Las investigaciones arrojaron que el autor material había sido un hombre llamado José Jorge Balderas Garza, conocido como el ‘JJ’, vinculado a Édgar Valdéz Villarreal, alias ‘La Barbie’, uno de los líderes del ahora extinto cártel de los Beltrán Leyva.

Foto archivo: Mario Castillo/Jam Media/LatinContent via Getty Images
Foto archivo: Mario Castillo/Jam Media/LatinContent via Getty Images

El motivo del atentado ha variado con el paso del tiempo, empezando por una discusión futbolera entre los involucrados, según las primeras indagatorias, hasta la supuesta pretensión romántica del jugador paraguayo hacia una actriz que habría tenido relación con ‘La Barbie’, según el libro Emma y las otras señoras del narco, de la periodista Anabel Hernández.

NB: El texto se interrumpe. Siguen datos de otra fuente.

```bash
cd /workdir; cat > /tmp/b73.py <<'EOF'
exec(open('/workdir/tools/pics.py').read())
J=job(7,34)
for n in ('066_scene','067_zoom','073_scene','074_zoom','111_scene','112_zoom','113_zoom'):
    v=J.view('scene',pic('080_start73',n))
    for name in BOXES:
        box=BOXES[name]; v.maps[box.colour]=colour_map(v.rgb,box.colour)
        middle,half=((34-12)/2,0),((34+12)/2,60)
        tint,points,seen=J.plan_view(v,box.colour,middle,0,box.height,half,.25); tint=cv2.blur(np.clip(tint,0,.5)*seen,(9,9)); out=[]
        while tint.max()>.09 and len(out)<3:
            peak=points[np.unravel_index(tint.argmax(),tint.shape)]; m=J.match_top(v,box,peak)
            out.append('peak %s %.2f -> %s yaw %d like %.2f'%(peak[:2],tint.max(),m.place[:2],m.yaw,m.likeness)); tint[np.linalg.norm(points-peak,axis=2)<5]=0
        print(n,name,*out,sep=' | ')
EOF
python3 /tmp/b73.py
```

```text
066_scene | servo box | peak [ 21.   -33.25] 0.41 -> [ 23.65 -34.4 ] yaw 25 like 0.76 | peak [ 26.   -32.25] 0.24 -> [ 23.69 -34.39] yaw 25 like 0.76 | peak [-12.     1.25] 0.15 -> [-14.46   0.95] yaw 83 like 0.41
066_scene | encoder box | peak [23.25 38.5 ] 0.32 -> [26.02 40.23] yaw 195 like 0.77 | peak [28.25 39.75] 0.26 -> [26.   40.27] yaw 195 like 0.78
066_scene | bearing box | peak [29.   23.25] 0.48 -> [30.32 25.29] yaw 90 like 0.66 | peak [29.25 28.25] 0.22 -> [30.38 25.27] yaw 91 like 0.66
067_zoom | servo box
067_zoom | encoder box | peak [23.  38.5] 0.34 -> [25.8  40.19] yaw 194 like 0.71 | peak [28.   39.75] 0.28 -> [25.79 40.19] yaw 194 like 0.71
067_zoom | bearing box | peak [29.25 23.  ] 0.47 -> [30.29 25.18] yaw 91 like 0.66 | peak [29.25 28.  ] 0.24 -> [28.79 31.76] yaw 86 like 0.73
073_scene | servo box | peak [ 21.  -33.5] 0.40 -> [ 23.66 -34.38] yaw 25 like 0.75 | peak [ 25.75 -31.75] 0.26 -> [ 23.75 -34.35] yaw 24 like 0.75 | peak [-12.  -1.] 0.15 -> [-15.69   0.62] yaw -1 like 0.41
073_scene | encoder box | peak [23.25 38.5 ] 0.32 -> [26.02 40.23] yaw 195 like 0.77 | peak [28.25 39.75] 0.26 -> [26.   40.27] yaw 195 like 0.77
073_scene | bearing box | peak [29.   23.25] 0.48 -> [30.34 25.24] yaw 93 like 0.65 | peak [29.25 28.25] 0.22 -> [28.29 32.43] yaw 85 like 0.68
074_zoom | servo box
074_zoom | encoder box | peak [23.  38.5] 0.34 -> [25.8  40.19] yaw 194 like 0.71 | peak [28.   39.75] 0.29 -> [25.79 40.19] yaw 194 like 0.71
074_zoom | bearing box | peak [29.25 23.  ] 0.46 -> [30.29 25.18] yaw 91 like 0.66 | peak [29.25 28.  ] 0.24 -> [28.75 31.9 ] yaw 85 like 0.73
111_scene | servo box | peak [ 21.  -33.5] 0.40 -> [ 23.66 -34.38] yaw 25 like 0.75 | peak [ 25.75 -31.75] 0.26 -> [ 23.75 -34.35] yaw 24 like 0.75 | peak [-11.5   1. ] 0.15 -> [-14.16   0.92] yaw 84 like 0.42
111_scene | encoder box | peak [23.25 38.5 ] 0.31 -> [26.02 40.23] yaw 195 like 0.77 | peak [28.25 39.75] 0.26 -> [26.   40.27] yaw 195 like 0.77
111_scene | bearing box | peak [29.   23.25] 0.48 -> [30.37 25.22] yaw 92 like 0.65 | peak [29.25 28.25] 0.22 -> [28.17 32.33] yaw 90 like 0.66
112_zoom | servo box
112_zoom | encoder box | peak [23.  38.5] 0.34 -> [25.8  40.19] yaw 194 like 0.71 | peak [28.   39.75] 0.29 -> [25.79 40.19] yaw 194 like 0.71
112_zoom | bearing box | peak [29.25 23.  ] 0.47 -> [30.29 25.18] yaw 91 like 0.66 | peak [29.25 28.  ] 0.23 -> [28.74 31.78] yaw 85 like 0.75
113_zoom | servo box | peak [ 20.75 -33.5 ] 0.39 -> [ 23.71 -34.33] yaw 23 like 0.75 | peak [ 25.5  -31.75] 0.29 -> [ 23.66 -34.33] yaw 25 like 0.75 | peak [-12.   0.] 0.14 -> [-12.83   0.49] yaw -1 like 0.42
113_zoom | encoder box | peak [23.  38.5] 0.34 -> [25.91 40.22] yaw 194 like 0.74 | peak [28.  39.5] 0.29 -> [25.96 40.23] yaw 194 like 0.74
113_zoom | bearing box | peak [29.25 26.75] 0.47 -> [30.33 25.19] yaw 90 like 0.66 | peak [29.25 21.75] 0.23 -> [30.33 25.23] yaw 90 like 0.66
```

Sin embargo, en 2014 tuvo lugar uno de los episodios más trágicos, el de los Avispones de Chilpancingo, un equipo de la tercera división que tras un partido contra sus similares de Iguala tuvieron la mala fortuna de viajar de regreso en un autobús, justo en la misma noche en que el narco buscaba para ejecutar y desaparecer a 43 estudiantes de la Normal Isidro Burgos de Ayotzinapa, Guerrero.

Jugadores de los
Jugadores de los "Los Avispones" en el funeral de David. | Foto: Pedro PARDO/AFP via Getty Images

El vehículo del equipo fue confundido y atacado con armas de fuego, provocando la muerte de uno de los jugadores, David José Evangelista, el ‘Zurdito’. También falleció el chofer de la unidad y una mujer que pasaba en un taxi en ese momento.

En agosto de 2021, una balacera en un juego de fútbol amateur en Guanajuato acabó con la vida de tres personas. En la localidad de Santa Ana del Conde se llevaba a cabo el torneo ‘Mi Barrio’ cuando en uno de los accesos a la cancha llegó un comando armado que disparó contra algunos espectadores.